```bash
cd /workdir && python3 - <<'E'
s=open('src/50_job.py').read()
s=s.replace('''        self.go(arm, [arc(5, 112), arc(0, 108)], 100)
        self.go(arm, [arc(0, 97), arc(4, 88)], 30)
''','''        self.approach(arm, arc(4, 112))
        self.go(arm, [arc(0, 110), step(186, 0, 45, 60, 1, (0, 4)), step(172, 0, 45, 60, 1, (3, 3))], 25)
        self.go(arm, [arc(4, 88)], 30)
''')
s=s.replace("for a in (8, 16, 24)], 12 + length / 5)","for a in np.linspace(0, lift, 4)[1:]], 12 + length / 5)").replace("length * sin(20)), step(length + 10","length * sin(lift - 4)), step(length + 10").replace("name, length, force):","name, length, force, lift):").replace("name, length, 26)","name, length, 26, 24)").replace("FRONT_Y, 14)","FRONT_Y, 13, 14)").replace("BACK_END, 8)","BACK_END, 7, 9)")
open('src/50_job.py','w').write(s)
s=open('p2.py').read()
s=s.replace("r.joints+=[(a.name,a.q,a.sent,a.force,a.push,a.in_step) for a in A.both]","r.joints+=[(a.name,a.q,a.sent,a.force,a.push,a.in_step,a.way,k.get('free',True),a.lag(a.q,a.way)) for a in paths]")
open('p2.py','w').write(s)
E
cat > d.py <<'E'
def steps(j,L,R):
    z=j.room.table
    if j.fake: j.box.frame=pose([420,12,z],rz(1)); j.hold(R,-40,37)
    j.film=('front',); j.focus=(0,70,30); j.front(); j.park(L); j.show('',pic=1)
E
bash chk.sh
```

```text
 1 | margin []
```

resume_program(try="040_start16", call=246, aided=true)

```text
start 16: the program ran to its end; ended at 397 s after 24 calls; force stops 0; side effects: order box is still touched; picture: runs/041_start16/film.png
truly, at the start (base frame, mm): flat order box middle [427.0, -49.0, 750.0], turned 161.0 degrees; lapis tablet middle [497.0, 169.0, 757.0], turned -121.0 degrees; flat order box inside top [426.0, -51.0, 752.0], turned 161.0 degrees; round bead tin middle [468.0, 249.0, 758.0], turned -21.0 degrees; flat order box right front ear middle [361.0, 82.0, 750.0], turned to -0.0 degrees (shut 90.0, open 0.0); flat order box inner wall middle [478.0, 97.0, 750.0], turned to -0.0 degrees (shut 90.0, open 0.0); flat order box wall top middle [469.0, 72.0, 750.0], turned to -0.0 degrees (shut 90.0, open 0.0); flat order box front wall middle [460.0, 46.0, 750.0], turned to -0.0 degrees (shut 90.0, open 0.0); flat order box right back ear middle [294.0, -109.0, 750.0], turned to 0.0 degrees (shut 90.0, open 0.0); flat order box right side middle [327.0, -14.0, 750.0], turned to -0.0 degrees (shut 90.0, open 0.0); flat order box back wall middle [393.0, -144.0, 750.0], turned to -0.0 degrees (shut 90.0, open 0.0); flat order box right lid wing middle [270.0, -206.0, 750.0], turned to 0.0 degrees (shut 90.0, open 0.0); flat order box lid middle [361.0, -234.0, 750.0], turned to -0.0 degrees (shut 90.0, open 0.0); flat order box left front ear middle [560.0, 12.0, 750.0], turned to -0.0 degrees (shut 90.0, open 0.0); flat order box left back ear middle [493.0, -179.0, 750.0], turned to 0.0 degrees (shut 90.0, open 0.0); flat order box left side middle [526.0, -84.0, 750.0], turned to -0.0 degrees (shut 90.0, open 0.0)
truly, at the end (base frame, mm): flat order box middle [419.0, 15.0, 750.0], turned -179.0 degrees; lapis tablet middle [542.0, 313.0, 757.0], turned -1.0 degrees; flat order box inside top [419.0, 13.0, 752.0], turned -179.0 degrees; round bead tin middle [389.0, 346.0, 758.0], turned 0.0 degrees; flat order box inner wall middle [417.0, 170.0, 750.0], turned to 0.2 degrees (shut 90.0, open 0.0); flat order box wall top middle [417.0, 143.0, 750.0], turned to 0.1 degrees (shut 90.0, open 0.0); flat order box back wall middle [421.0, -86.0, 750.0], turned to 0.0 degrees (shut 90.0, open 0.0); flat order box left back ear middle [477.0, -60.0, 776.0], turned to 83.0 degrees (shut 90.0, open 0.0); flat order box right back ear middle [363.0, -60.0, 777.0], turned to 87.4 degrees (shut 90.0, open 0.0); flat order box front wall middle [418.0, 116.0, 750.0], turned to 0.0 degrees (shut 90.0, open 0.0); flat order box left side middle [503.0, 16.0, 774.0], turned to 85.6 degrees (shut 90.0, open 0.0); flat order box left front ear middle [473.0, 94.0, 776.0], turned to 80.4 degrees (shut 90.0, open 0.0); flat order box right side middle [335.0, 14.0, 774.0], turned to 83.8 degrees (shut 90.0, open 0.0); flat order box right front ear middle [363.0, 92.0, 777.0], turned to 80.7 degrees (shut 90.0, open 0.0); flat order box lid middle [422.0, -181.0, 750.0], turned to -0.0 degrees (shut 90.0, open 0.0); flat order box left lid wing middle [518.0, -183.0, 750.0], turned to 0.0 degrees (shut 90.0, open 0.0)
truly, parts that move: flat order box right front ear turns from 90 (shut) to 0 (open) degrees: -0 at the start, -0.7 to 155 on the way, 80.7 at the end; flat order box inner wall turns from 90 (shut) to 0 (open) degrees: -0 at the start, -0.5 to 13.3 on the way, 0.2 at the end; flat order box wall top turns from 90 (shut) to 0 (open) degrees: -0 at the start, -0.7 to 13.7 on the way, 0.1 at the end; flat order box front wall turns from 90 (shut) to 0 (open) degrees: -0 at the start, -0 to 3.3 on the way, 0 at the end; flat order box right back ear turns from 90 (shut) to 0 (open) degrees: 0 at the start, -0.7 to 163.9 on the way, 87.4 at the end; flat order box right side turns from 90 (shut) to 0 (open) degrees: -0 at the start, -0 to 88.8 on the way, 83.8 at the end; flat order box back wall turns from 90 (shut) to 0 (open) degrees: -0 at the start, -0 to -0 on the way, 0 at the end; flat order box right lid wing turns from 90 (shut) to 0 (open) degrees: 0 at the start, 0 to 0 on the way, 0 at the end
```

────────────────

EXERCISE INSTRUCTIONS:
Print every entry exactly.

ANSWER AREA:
```bash
cd /workdir && python3 - <<'E'
s=open('src/50_job.py').read()
s=s.replace('''        self.go(arm, [arc(5, 112), arc(0, 108)], 100)
        self.go(arm, [arc(0, 97), arc(4, 88)], 30)
''','''        self.approach(arm, arc(4, 112))
        self.go(arm, [arc(0, 110), step(186, 0, 45, 60, 1, (0, 4)), step(172, 0, 45, 60, 1, (3, 3))], 25)
        self.go(arm, [arc(4, 88)], 30)
''')
s=s.replace("for a in (8, 16, 24)], 12 + length / 5)","for a in np.linspace(0, lift, 4)[1:]], 12 + length / 5)").replace("length * sin(20)), step(length + 10","length * sin(lift - 4)), step(length + 10").replace("name, length, force):","name, length, force, lift):").replace("name, length, 26)","name, length, 26, 24)").replace("FRONT_Y, 14)","FRONT_Y, 13, 14)").replace("BACK_END, 8)","BACK_END, 7, 9)")
open('src/50_job.py','w').write(s)
s=open('p2.py').read()
s=s.replace("r.joints+=[(a.name,a.q,a.sent,a.force,a.push,a.in_step) for a in A.both]","r.joints+=[(a.name,a.q,a.sent,a.force,a.push,a.in_step,a.way,k.get('free',True),a.lag(a.q,a.way)) for a in paths]")
open('p2.py','w').write(s)
E
cat > d.py <<'E'
def steps(j,L,R):
    z=j.room.table
    if j.fake: j.box.frame=pose([420,12,z],rz(1)); j.hold(R,-40,37)
    j.film=('front',); j.focus=(0,70,30); j.front(); j.park(L); j.show('',pic=1)
E
bash chk.sh
```

```text
 1 | margin []
```

resume_program(try="040_start16", call=246, aided=true)

```text
start 16: the program ran to its end; ended at 397 s after 24 calls; force stops 0; side effects: order box is still touched; picture: runs/041_start16/film.png
truly, at the start (base frame, mm): flat order box middle [427.0, -49.0, 750.0], turned 161.0 degrees; lapis tablet middle [497.0, 169.0, 757.0], turned -121.0 degrees; flat order box inside top [426.0, -51.0, 752.0], turned 161.0 degrees; round bead tin middle [468.0, 249.0, 758.0], turned -21.0 degrees; flat order box right front ear middle [361.0, 82.0, 750.0], turned to -0.0 degrees (shut 90.0, open 0.0); flat order box inner wall middle [478.0, 97.0, 750.0], turned to -0.0 degrees (shut 90.0, open 0.0); flat order box wall top middle [469.0, 72.0, 750.0], turned to -0.0 degrees (shut 90.0, open 0.0); flat order box front wall middle [460.0, 46.0, 750.0], turned to -0.0 degrees (shut 90.0, open 0.0); flat order box right back ear middle [294.0, -109.0, 750.0], turned to 0.0 degrees (shut 90.0, open 0.0); flat order box right side middle [327.0, -14.0, 750.0], turned to -0.0 degrees (shut 90.0, open 0.0); flat order box back wall middle [393.0, -144.0, 750.0], turned to -0.0 degrees (shut 90.0, open 0.0); flat order box right lid wing middle [270.0, -206.0, 750.0], turned to 0.0 degrees (shut 90.0, open 0.0); flat order box lid middle [361.0, -234.0, 750.0], turned to -0.0 degrees (shut 90.0, open 0.0); flat order box left front ear middle [560.0, 12.0, 750.0], turned to -0.0 degrees (shut 90.0, open 0.0); flat order box left back ear middle [493.0, -179.0, 750.0], turned to 0.0 degrees (shut 90.0, open 0.0); flat order box left side middle [526.0, -84.0, 750.0], turned to -0.0 degrees (shut 90.0, open 0.0)
truly, at the end (base frame, mm): flat order box middle [419.0, 15.0, 750.0], turned -179.0 degrees; lapis tablet middle [542.0, 313.0, 757.0], turned -1.0 degrees; flat order box inside top [419.0, 13.0, 752.0], turned -179.0 degrees; round bead tin middle [389.0, 346.0, 758.0], turned 0.0 degrees; flat order box inner wall middle [417.0, 170.0, 750.0], turned to 0.2 degrees (shut 90.0, open 0.0); flat order box wall top middle [417.0, 143.0, 750.0], turned to 0.1 degrees (shut 90.0, open 0.0); flat order box back wall middle [421.0, -86.0, 750.0], turned to 0.0 degrees (shut 90.0, open 0.0); flat order box left back ear middle [477.0, -60.0, 776.0], turned to 83.0 degrees (shut 90.0, open 0.0); flat order box right back ear middle [363.0, -60.0, 777.0], turned to 87.4 degrees (shut 90.0, open 0.0); flat order box front wall middle [418.0, 116.0, 750.0], turned to 0.0 degrees (shut 90.0, open 0.0); flat order box left side middle [503.0, 16.0, 774.0], turned to 85.6 degrees (shut 90.0, open 0.0); flat order box left front ear middle [473.0, 94.0, 776.0], turned to 80.4 degrees (shut 90.0, open 0.0); flat order box right side middle [335.0, 14.0, 774.0], turned to 83.8 degrees (shut 90.0, open 0.0); flat order box right front ear middle [363.0, 92.0, 777.0], turned to 80.7 degrees (shut 90.0, open 0.0); flat order box lid middle [422.0, -181.0, 750.0], turned to -0.0 degrees (shut 90.0, open 0.0); flat order box left lid wing middle [518.0, -183.0, 750.0], turned to 0.0 degrees (shut 90.0, open 0.0)
truly, parts that move: flat order box right front ear turns from 90 (shut) to 0 (open) degrees: -0 at the start, -0.7 to 155 on the way, 80.7 at the end; flat order box inner wall turns from 90 (shut) to 0 (open) degrees: -0 at the start, -0.5 to 13.3 on the way, 0.2 at the end; flat order box wall top turns from 90 (shut) to 0 (open) degrees: -0 at the start, -0.7 to 13.7 on the way, 0.1 at the end; flat order box front wall turns from 90 (shut) to 0 (open) degrees: -0 at the start, -0 to 3.3 on the way, 0 at the end; flat order box right back ear turns from 90 (shut) to 0 (open) degrees: 0 at the start, -0.7 to 163.9 on the way, 87.4 at the end; flat order box right side turns from 90 (shut) to 0 (open) degrees: -0 at the start, -0 to 88.8 on the way, 83.8 at the end; flat order box back wall turns from 90 (shut) to 0 (open) degrees: -0 at the start, -0 to -0 on the way, 0 at the end; flat order box right lid wing turns from 90 (shut) to 0 (open) degrees: 0 at the start, 0 to 0 on the way, 0 at the end
```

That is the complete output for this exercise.